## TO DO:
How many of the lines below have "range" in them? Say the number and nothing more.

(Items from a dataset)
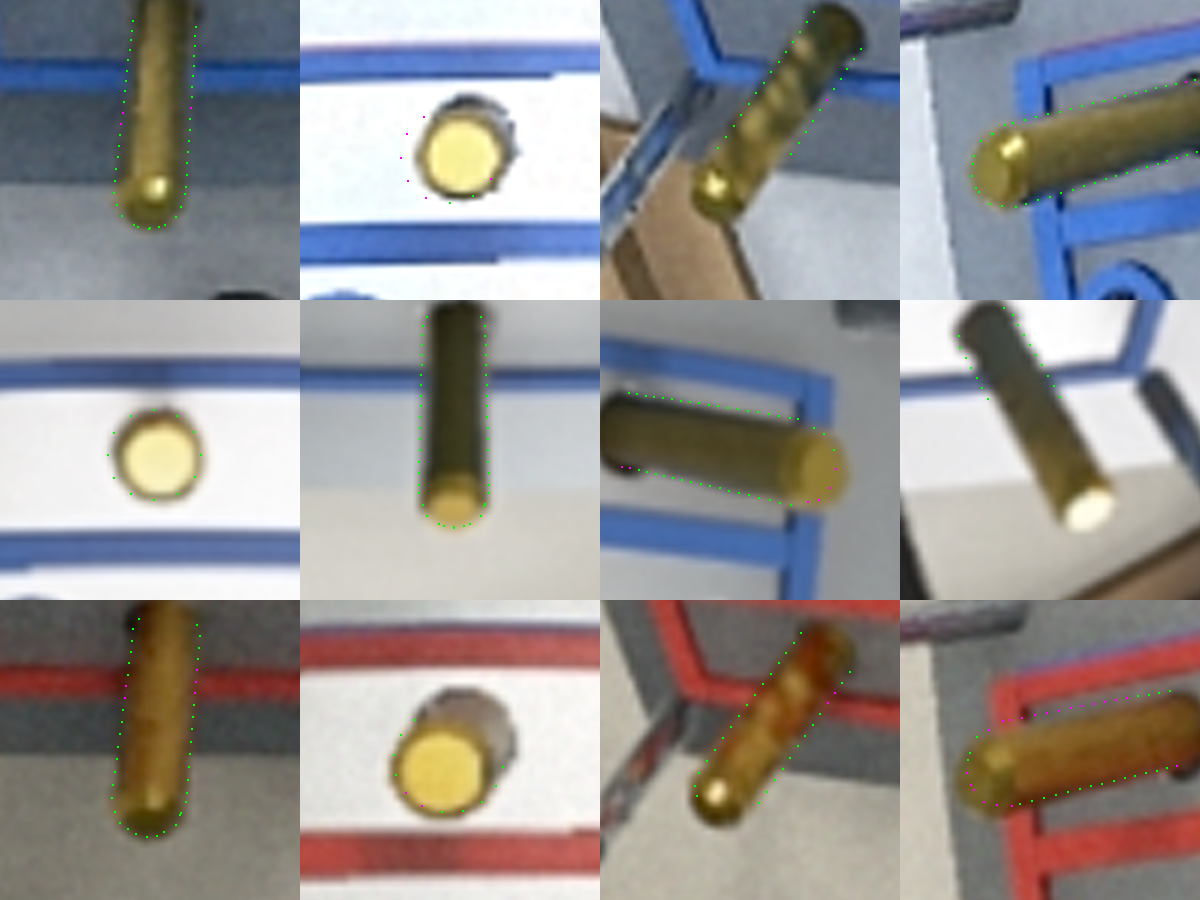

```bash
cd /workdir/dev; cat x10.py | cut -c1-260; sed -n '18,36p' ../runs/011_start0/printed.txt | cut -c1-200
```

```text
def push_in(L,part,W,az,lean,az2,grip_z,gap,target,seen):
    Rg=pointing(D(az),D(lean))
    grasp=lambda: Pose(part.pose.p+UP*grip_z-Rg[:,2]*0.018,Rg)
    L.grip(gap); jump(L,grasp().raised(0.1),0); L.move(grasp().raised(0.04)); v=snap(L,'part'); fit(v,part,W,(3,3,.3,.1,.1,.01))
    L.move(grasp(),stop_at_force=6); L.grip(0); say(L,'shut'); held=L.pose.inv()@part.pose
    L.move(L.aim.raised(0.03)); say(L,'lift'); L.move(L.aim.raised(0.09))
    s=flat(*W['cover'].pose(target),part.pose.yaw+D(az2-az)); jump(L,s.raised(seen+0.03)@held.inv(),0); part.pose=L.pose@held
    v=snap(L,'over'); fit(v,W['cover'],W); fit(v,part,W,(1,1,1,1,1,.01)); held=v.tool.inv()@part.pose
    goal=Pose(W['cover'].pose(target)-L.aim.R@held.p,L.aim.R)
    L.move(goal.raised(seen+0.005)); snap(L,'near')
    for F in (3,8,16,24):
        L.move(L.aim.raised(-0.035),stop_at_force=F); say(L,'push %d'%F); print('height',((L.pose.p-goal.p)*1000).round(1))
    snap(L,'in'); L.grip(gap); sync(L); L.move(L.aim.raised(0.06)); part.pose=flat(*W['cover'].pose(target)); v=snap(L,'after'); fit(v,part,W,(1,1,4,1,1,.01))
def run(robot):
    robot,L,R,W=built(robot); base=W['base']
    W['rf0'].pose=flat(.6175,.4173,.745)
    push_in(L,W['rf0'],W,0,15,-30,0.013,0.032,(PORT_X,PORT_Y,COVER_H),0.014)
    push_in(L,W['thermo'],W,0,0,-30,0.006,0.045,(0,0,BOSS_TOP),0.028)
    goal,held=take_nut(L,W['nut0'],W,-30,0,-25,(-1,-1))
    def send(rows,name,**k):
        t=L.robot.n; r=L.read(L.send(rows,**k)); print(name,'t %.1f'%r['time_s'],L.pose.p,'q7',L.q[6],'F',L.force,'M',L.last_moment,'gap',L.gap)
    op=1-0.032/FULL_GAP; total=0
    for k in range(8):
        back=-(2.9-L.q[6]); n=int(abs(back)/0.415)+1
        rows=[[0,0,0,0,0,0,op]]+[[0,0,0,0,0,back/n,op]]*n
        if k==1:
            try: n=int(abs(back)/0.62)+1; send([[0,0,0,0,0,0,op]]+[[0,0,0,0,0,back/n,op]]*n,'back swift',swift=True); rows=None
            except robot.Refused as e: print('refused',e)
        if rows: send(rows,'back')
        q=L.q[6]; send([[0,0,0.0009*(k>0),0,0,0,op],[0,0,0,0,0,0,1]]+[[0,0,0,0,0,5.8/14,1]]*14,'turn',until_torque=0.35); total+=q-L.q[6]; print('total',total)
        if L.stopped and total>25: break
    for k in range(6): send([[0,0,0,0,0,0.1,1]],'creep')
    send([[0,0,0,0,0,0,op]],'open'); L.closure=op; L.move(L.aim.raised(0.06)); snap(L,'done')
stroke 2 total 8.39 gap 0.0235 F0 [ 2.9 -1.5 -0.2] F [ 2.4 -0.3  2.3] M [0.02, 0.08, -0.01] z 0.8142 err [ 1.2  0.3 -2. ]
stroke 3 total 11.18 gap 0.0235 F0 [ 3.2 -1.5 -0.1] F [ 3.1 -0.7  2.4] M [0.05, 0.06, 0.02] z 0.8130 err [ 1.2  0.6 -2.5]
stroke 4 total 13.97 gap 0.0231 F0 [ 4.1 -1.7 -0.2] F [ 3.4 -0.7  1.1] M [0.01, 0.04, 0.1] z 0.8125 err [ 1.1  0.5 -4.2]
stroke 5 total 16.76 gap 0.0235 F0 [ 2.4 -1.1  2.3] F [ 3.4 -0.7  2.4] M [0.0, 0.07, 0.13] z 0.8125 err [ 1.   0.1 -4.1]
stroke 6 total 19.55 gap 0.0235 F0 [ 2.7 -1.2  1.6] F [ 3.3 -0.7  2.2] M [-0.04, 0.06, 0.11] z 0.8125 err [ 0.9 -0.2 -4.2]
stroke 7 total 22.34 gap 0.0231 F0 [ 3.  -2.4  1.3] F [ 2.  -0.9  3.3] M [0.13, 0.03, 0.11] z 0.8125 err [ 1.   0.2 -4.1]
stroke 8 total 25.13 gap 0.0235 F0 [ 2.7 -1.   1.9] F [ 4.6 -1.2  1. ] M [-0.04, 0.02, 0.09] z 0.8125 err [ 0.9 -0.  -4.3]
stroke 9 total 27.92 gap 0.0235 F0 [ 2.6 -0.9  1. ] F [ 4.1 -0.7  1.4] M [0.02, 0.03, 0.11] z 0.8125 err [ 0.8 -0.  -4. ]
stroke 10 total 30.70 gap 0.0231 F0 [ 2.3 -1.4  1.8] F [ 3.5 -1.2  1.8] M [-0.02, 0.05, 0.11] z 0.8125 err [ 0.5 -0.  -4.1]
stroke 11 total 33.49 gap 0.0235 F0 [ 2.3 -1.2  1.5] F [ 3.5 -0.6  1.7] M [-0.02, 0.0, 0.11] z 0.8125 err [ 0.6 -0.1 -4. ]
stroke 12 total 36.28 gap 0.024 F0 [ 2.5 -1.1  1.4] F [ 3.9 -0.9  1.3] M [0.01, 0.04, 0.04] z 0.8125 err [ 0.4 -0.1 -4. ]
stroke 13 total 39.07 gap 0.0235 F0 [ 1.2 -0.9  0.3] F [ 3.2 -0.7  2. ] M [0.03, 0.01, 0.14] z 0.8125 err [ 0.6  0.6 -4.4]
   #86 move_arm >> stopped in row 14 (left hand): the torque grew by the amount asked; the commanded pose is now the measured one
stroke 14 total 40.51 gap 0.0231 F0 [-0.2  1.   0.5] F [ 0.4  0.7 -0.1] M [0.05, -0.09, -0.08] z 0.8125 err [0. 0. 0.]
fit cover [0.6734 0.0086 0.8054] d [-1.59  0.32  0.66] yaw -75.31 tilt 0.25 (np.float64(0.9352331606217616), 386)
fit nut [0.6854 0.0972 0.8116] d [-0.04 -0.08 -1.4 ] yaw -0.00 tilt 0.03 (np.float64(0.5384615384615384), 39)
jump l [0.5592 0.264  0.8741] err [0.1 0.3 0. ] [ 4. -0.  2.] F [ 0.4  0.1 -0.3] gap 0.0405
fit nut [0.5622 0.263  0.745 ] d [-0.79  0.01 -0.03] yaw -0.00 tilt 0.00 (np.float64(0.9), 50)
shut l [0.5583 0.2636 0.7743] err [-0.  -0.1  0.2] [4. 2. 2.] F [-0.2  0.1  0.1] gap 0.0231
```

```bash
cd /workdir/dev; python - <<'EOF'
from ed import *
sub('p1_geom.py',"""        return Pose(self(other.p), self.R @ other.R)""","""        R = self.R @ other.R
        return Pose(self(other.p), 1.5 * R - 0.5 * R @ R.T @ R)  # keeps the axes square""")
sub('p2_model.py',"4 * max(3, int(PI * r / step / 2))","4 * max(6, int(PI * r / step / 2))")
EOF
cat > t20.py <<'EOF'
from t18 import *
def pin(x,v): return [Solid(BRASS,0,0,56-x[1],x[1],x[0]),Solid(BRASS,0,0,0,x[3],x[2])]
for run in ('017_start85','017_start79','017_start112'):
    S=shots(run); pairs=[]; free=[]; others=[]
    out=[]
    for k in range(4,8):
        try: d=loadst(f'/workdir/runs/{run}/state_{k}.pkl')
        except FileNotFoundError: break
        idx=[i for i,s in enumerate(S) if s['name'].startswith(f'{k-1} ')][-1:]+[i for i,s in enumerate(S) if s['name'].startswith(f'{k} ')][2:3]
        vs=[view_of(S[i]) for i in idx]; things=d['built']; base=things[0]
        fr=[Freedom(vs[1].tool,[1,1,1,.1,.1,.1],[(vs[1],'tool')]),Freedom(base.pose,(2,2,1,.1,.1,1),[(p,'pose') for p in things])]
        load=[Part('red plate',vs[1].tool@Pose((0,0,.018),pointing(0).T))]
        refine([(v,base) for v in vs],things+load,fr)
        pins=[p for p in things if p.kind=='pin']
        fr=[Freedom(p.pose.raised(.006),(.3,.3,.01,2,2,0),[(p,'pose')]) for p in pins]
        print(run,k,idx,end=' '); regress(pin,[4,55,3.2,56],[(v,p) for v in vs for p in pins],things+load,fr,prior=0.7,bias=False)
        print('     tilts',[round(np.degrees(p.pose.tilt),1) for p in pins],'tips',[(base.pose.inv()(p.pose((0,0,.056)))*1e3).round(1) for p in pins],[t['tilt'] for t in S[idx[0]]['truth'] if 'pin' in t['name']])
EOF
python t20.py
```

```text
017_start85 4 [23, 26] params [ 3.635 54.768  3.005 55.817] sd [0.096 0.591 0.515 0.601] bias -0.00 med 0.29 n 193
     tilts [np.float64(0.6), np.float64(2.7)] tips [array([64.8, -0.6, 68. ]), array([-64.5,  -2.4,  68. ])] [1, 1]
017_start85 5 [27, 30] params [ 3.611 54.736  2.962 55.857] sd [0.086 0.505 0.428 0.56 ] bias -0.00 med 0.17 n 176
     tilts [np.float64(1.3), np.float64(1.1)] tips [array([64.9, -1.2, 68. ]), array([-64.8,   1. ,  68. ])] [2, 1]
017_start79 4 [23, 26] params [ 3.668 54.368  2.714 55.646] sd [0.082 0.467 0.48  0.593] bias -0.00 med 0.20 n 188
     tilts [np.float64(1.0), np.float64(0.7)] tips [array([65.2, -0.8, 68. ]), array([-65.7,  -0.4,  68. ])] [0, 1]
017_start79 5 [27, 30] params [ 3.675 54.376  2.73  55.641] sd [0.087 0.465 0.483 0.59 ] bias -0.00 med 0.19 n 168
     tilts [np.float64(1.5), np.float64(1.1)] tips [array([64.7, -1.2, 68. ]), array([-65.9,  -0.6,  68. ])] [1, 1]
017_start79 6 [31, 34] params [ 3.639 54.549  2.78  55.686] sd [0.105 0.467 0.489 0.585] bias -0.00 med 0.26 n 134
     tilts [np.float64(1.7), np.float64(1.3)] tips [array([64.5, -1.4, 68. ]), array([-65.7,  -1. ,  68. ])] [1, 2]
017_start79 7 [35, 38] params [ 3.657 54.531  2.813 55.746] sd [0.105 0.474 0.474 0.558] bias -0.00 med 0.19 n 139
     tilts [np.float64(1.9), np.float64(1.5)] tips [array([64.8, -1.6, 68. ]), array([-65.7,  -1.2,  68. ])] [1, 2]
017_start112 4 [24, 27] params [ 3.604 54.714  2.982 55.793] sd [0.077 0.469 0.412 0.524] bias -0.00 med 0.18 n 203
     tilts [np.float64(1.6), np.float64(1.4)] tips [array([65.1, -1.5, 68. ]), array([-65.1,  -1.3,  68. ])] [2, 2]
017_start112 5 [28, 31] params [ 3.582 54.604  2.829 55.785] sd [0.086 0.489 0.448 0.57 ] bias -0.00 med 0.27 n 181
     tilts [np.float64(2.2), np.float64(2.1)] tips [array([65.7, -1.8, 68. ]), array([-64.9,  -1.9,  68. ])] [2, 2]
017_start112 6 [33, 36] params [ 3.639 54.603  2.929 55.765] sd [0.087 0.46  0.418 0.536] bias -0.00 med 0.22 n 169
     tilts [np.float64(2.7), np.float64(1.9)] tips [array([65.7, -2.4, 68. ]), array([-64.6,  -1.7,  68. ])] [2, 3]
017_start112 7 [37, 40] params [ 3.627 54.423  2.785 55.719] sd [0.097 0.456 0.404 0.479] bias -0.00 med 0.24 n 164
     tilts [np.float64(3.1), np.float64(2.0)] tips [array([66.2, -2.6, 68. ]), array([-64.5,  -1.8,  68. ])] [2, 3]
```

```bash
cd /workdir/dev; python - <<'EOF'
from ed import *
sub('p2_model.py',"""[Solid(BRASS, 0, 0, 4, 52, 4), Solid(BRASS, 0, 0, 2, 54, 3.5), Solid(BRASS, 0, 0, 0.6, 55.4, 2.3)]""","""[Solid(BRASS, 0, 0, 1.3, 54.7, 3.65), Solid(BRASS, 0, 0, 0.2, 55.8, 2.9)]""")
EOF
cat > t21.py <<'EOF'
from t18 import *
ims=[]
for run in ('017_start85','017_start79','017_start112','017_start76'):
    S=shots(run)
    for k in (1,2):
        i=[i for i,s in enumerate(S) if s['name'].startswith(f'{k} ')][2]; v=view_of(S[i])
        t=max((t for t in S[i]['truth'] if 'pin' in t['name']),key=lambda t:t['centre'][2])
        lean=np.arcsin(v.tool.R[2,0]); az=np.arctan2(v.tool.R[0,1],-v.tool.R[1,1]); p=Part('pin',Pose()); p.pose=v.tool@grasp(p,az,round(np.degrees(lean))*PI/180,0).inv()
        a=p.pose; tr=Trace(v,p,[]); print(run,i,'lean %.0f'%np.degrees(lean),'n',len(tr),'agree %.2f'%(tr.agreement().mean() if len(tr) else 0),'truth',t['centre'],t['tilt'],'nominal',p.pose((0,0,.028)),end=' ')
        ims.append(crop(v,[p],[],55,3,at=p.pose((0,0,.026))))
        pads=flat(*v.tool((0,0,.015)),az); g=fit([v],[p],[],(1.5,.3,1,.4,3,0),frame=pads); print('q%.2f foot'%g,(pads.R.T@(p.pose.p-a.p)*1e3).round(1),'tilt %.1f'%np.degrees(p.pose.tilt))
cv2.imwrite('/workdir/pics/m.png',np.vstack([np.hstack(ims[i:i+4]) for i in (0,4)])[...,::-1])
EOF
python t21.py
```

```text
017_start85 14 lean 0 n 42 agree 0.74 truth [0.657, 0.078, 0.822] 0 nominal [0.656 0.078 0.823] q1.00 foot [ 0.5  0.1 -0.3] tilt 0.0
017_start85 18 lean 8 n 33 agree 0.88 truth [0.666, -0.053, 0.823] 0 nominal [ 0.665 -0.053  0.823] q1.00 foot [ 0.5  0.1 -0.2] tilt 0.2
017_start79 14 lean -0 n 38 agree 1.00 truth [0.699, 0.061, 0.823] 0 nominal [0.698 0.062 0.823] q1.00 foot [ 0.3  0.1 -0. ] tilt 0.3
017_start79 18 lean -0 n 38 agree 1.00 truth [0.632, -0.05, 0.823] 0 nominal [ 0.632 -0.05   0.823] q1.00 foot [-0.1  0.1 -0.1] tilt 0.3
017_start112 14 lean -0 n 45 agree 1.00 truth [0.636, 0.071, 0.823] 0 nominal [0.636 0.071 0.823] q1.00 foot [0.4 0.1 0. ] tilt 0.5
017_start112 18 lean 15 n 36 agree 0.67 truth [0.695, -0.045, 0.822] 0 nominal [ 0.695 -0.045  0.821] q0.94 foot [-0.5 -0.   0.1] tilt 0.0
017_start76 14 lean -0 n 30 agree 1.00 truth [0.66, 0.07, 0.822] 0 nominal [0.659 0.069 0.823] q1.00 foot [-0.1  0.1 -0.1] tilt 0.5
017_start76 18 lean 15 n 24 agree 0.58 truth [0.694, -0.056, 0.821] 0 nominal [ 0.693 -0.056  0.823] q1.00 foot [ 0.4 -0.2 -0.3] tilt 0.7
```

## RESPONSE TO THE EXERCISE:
3